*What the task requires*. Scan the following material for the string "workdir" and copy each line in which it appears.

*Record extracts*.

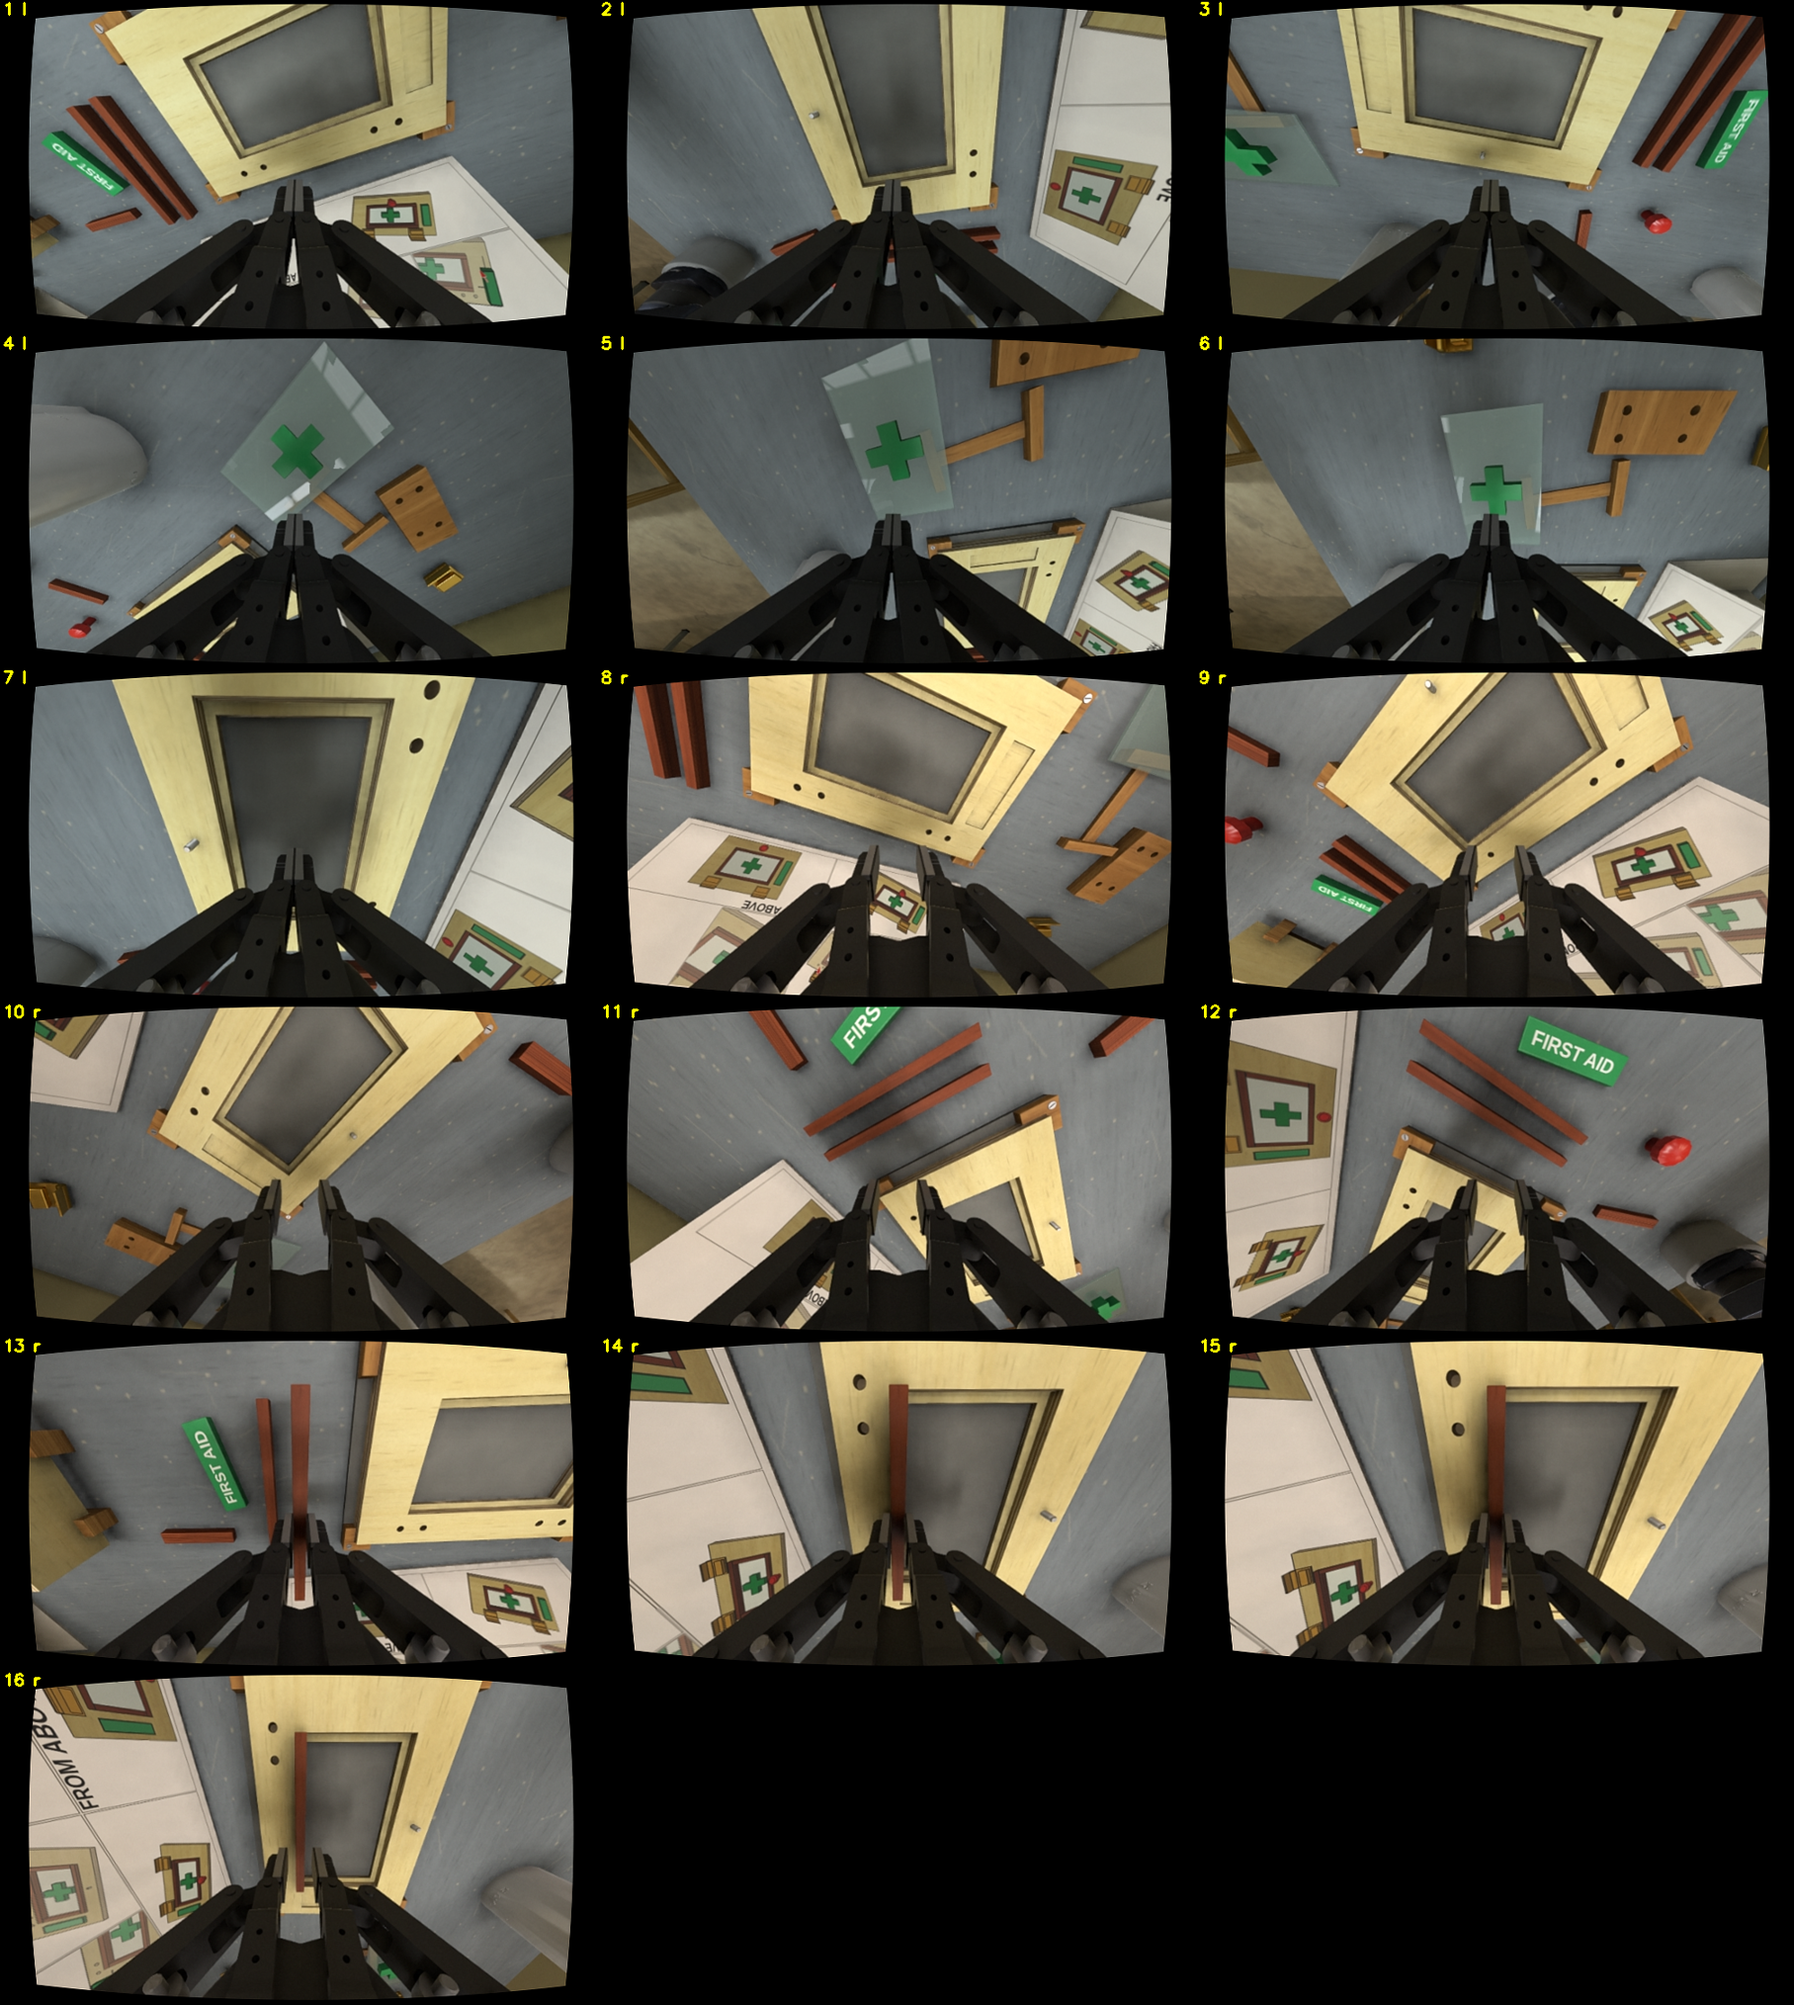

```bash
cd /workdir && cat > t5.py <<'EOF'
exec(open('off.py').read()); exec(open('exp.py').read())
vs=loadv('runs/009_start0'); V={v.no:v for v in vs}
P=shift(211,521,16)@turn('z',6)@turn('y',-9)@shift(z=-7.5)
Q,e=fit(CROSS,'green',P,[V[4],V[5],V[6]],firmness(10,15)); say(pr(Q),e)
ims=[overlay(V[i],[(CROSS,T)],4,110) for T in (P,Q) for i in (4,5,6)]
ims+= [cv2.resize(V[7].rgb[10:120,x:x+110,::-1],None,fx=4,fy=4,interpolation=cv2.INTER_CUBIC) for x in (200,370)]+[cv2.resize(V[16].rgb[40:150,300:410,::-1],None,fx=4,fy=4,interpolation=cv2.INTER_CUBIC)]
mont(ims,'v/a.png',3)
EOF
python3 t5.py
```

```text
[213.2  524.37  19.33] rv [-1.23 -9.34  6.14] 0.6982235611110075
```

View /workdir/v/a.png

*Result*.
cd /workdir && cat > t5.py <<'EOF'
View /workdir/v/a.png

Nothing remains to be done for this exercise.